Titre de la revue : Journal of Environmental Monitoring Volume : 10 N° : 7 Pagination : 800-811 Date de publication : 01/07/2008

Type de document > *Article de revue
Mots clés publication scientifique > bio-indicateurs , centre de retraitement , CNPE , FISH , indicateurs , plantes aquatiques , poisson , radioactivité , radionucléides , rivière , sédiments , Tchernobyl
Unité de recherche > IRSN/DEI/SESURE/LERCM
Auteurs > ANTONELLI Christelle , CLAVAL David , EYROLLE Frédérique , GONTIER Gilles

Over the past fifteen years, liquid releases in gamma-emitting radionuclides from the French nuclear facilities has generally fallen by almost 85%. Almost 65% of gamma-emitting liquid effluents released into river freshwaters concerned the River Rhône (Southeast France), with around 85% of this originating from the Marcoule spent fuel reprocessing plant.

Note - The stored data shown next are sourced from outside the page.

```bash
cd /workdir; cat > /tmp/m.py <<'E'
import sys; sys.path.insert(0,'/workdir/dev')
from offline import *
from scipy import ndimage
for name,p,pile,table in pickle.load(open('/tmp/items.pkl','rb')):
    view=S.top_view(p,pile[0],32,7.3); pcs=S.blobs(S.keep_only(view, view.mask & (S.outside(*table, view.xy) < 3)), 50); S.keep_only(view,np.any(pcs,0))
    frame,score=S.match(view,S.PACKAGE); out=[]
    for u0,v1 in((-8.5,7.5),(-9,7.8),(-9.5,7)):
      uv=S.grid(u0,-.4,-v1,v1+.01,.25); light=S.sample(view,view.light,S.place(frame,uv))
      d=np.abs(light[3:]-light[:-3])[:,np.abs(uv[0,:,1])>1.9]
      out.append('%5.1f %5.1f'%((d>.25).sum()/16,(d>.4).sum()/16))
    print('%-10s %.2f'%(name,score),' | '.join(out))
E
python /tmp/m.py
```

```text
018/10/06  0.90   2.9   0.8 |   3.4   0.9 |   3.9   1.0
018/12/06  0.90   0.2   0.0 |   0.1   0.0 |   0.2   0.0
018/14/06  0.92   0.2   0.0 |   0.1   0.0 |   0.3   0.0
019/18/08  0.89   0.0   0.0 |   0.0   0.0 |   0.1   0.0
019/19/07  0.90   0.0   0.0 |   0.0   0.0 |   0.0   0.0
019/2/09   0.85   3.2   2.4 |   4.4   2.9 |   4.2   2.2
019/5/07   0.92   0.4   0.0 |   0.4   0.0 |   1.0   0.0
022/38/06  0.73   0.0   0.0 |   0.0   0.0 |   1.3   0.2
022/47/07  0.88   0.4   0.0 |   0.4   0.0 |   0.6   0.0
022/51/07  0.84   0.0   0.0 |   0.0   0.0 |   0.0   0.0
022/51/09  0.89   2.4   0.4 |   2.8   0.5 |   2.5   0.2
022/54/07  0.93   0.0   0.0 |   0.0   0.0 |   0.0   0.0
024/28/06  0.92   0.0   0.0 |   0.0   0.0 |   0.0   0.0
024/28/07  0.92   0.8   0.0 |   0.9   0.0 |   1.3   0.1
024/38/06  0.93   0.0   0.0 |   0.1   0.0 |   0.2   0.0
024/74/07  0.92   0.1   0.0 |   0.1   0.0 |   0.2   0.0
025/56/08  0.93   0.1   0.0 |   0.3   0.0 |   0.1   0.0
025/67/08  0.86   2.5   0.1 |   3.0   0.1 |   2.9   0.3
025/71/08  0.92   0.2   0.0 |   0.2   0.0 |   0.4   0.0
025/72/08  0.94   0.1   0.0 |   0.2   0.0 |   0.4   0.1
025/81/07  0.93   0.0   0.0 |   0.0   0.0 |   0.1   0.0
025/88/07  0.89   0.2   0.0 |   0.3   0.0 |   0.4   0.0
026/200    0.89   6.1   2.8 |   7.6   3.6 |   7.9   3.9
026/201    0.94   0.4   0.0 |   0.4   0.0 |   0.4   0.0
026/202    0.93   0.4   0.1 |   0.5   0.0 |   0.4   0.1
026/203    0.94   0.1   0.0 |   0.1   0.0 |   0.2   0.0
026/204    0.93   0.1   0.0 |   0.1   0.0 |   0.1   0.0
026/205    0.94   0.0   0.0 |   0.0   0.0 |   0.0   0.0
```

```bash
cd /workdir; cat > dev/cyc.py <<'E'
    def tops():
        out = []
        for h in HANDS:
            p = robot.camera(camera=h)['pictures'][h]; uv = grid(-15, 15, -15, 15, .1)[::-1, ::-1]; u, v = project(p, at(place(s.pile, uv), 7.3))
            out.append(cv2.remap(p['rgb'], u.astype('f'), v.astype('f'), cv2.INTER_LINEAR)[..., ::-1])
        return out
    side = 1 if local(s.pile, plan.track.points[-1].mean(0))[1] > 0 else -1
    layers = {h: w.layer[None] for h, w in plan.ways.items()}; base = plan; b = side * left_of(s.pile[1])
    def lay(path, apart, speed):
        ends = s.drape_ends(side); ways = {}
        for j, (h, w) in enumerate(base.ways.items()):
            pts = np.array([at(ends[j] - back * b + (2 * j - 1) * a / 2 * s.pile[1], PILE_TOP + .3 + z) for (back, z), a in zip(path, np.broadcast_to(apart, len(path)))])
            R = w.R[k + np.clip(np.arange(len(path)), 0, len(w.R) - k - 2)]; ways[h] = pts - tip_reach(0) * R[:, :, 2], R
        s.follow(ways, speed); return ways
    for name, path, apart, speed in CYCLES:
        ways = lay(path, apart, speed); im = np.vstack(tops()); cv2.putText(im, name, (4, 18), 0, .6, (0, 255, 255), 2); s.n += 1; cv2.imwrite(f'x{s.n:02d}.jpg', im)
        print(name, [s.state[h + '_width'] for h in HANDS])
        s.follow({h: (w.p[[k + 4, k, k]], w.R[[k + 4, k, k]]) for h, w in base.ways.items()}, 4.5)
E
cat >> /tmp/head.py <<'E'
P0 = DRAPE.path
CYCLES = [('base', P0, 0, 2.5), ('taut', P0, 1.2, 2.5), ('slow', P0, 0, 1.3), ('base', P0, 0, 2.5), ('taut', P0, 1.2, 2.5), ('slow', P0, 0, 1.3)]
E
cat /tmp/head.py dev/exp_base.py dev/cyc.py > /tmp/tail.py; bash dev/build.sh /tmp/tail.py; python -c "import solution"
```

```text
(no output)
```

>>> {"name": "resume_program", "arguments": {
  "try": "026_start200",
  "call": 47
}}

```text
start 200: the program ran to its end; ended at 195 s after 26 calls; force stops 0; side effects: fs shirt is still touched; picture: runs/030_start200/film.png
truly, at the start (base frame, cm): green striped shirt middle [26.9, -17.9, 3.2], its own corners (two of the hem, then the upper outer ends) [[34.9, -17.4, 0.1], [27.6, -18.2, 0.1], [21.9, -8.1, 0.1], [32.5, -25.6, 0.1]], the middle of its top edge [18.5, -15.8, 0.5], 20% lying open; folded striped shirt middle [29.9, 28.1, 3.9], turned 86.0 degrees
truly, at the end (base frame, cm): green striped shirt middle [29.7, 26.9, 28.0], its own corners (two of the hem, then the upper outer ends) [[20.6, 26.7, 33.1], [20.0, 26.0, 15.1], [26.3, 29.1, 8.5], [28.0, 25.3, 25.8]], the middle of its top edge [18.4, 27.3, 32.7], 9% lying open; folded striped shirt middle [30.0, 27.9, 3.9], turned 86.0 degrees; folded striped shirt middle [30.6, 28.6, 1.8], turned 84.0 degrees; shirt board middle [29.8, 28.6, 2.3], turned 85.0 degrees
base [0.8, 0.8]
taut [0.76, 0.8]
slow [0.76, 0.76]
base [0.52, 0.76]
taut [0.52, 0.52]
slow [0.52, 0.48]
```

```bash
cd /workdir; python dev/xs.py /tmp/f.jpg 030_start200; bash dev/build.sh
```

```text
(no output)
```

Upstream of French nuclear plants, artificial radionuclides still detected by gamma spectrometry in 2006, include 137Cs, 131I as well as 60Co, 58Co and 54Mn in the case of the Rhine (Switzerland nuclear industries). In the wake of the fallout from the Chernobyl accident, 103Ru, 106Ru, 110mAg, 141Ce and 129Te were detected in rivers in the east of France. Some of these isotopes were found in aquatic plants until 1989. In eastern France, 137Cs activity in river sediments and mosses is still today two to three times greater than that observed in similar environments in western France. No 134Cs has been detected upstream of nuclear plants in French rivers since 2001. Downstream of nuclear plants, the gamma emitters still detected regularly in rivers in 2006 are 137Cs, 134Cs, 60Co, 58Co, 110mAg, 54Mn, 131I, together with 241Am downstream of the Marcoule spent fuel reprocessing plant. Alpha and beta emitters such as plutonium isotopes and 90Sr first enter freshwaters at the early 50's due to the leaching of soils submitted to the atmospheric fallout from nuclear testing. These elements were also introduced, in the case of the Rhône River, via effluent from the Marcoule reprocessing plant. Until the mid 1990s, plutonium isotopes levels observed in the lower reaches of the Rhône were 10 to 1000 times higher than those observed in other French freshwaters. Data gathered over a period of almost thirty years of radioecological studies has revealed that the only radionuclides detected in fish muscles are 137Cs, 90Sr, plutonium isotopes and 241Am. At the scale of the French territory, there is no significant difference since the mid 1990s between 137Cs activity observed downstream of nuclear facilities and that observed upstream whether in sediments, mosses and fish. Finally, this study highlights that the natural radioactivity of surface freshwaters is around 25 times greater than artificial radioactivity from gamma emitters. However, non gamma emitters released by nuclear industries, such as 3H, may conduct to artificial activity levels 2 to 20 times higher than natural levels.